Discontinued home video game console

The GameStick is a discontinued home video game console developed by PlayJam. It is a microconsole the size of a USB flash drive that plugs directly into the back of a TV through an HDMI port and ships with its own Bluetooth controller. Users can download content from a curated storefront via Wi-Fi, with content stored locally for offline access. The device is powered by the PlayJam Games Platform and runs its own version of the Android operating system. It is portable and aimed at casual to mid-core gamers. Like the Ouya, it was funded through Kickstarter.

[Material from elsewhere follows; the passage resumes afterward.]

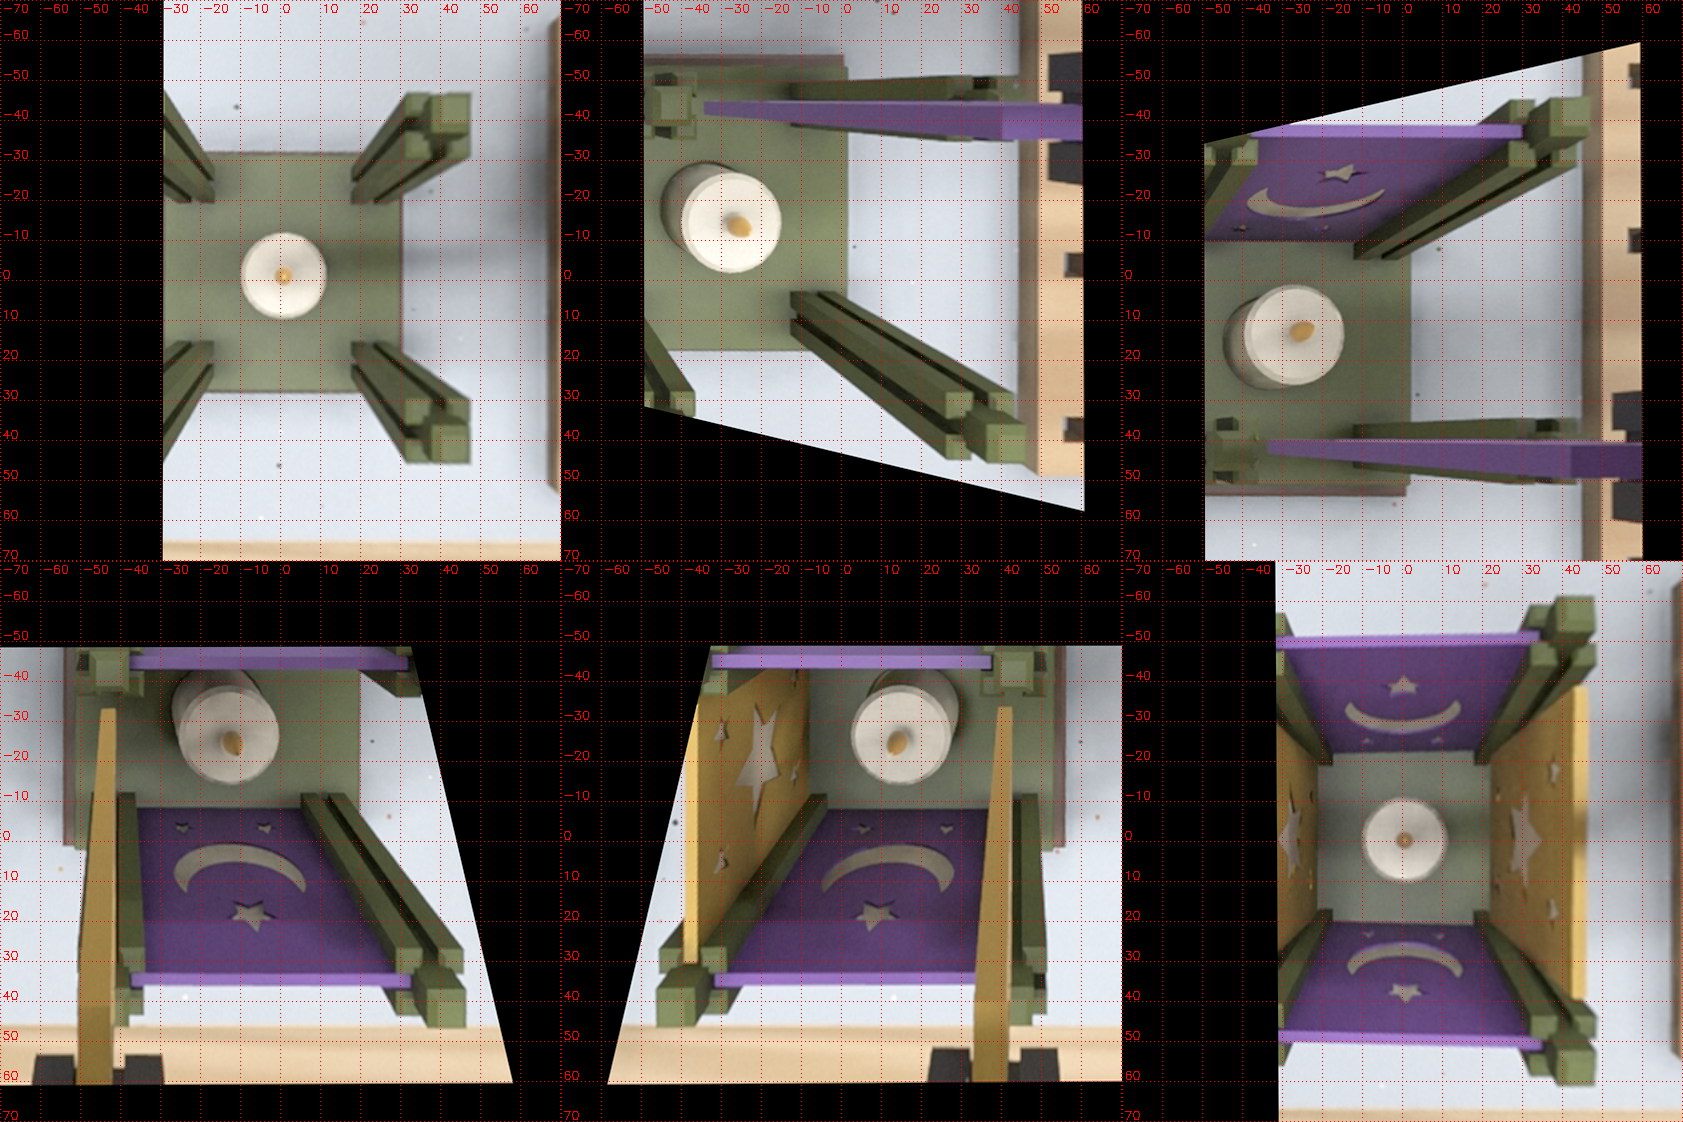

Because of a change in production methods, the original release date of June 2013 was delayed, and units did not ship to retailers until early November 2013. The GameStick features an exclusive game and access to its app store, which mainly sells casual games. All systems can be used as development kits, allowing any GameStick owner to also be a developer, without licensing fees. The GameStick is part of the eighth generation of video game consoles.

Jasper Smith (chief executive officer of PlayJam) and the PlayJam development team began recruiting support early in the process. Before the project's launch, GameStick, based out of San Francisco, California, was said to have support from more than 1,000 developers. Game designers interested in the project could pledge $500 in exchange for a prototype unit and development kit one month before launch. As of February 2013, the game was successfully funded with over 5,600 backers and about $650,000 raised.

==Design and specifications==
The GameStick consists of the flash-drive-sized console and a wireless Bluetooth controller. The controller has two analog sticks, a directional pad, four face buttons, two shoulder buttons, four system buttons for power and menus, and a slot in which the console can be stored. A GameStick dock is also available; it allows faster internet access with an Ethernet port, charging access for both the controller and the console, additional storage space, and the ability to connect to various peripherals such as USB keyboards, webcams, microphones, and dance mats. The console contains an HDMI connector, an internal processor and memory, and wireless radios.

Up to four controllers can be connected via Bluetooth 4.0, as can wireless keyboards and mice. The GameStick also supports iOS and Android devices as controllers. The system itself is Android-based but iOS compatible. The device supports 1080 HD playback as well as XBMC DLNA with an optional firmware upgrade. The GameStick uses an interface similar to the tiled dashboard on the Xbox 360. The charger is a micro USB cable.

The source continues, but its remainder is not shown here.